Dos años llevamos ya conviviendo con la pandemia del covid-19 sin que sepamos todavía cual va a ser su alcance definitivo, tanto a nivel personal como social. Se dice que esta calamidad ha venido para quedarse, por lo que posiblemente de una forma u otra pudiera acompañarnos por tiempo indefinido. Como buenamente podamos, iremos tirando de paciencia, lo que sucede es que las reservas se van agotando y figuraos la que nos espera todavía. Estamos hechos un lío, tristes, apenados y totalmente desconcertados, pero lo peor que pudiera pasarnos es caer en el abatimiento y la desesperanza. En ocasiones como ésta es preciso sacar a relucir nuestro instinto natural de supervivencia y de superación, con el convencimiento de que no hay desgracia ni situación tan adversa que cien años dure y además que no existe desgracia alguna de la que no se pueda extraer alguna lección provechosa para la vida; es más, a veces las grandes conversiones a nivel personal y la profundas trasformaciones sociales, han tenido como origen acontecimientos trágicos y ahí está la historia para demostrarlo.

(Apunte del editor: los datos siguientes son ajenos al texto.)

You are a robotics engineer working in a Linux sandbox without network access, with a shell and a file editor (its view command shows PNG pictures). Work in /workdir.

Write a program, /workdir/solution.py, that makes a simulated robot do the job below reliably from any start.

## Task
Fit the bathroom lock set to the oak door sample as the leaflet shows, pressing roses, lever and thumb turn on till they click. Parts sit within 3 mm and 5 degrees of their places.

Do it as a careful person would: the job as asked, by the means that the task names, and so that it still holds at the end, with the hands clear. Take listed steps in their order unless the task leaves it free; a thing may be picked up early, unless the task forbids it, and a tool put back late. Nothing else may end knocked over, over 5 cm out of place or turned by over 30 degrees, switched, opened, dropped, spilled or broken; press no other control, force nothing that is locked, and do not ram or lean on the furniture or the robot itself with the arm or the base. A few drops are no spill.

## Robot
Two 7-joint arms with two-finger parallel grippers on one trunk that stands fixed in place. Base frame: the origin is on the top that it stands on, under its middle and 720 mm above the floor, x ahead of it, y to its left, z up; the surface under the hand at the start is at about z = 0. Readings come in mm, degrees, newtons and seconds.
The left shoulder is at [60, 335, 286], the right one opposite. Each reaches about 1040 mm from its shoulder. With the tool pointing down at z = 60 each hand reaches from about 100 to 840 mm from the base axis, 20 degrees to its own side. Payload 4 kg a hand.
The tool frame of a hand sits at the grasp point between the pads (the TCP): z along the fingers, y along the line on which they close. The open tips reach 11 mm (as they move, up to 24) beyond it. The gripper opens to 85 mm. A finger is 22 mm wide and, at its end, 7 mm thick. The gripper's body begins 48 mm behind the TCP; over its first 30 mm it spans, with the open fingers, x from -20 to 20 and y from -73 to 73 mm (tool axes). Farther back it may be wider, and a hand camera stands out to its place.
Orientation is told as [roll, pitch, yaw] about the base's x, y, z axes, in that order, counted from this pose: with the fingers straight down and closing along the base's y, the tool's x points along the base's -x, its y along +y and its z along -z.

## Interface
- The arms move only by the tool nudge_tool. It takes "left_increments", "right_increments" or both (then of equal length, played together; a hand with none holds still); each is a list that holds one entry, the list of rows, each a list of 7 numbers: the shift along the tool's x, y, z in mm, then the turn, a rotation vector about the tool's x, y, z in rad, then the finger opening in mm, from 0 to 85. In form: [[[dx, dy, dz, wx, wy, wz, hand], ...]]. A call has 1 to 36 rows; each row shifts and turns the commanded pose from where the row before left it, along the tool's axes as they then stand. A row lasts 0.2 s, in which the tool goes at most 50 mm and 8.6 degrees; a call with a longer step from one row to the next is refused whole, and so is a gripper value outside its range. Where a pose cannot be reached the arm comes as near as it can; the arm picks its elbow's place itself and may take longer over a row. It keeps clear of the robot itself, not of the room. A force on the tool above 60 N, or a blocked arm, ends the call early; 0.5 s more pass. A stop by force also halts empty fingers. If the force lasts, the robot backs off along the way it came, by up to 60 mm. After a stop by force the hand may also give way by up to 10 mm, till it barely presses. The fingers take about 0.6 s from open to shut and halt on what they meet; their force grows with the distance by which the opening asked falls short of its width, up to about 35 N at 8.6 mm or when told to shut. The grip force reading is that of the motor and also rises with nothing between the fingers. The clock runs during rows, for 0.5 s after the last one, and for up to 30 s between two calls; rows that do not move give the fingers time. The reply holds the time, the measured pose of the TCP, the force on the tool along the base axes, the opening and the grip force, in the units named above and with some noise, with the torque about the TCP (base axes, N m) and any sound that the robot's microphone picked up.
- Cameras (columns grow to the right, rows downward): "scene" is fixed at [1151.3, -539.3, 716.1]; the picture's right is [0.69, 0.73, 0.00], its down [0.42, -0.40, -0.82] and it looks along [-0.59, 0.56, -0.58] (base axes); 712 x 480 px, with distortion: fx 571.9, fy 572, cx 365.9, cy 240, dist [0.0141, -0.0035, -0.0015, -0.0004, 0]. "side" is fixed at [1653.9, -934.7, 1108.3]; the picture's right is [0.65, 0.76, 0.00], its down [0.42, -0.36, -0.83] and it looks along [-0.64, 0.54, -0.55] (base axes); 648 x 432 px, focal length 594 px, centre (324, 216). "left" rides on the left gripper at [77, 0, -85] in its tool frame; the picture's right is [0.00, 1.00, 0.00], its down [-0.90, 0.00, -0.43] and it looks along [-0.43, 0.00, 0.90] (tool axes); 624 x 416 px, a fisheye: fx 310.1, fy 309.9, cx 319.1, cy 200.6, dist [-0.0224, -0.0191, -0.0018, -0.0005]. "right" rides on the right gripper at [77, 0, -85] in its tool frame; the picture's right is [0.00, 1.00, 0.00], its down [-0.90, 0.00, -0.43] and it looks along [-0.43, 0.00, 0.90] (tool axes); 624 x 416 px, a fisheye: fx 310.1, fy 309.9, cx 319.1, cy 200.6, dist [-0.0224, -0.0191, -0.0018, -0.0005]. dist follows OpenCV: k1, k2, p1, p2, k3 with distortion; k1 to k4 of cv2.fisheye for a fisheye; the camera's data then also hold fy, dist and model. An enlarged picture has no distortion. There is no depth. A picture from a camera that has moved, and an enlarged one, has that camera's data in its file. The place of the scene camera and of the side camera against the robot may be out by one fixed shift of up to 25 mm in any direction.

“No hay mal que por bien no venga” reza un
dicho popular lleno de sabiduría, que viene muy bien para la ocasión. Todo es
cuestión de que sepamos interpretar los signos de los tiempos, lo cual sin duda
va a exigirnos un cambio drástico de actitud mental ante la vida. En este sentido no sería mala noticia el
pronóstico que se viene barajando de que a partir de ahora ya nada volverá a
ser lo mismo. A ver si cuando menos, la pandemia nos sirve para reconocer
nuestros errores y encauzar nuestro rumbo. ¡Ojalá sea éste el momento de
transformarnos por dentro! y es aquí precisamente donde yo quería llegar.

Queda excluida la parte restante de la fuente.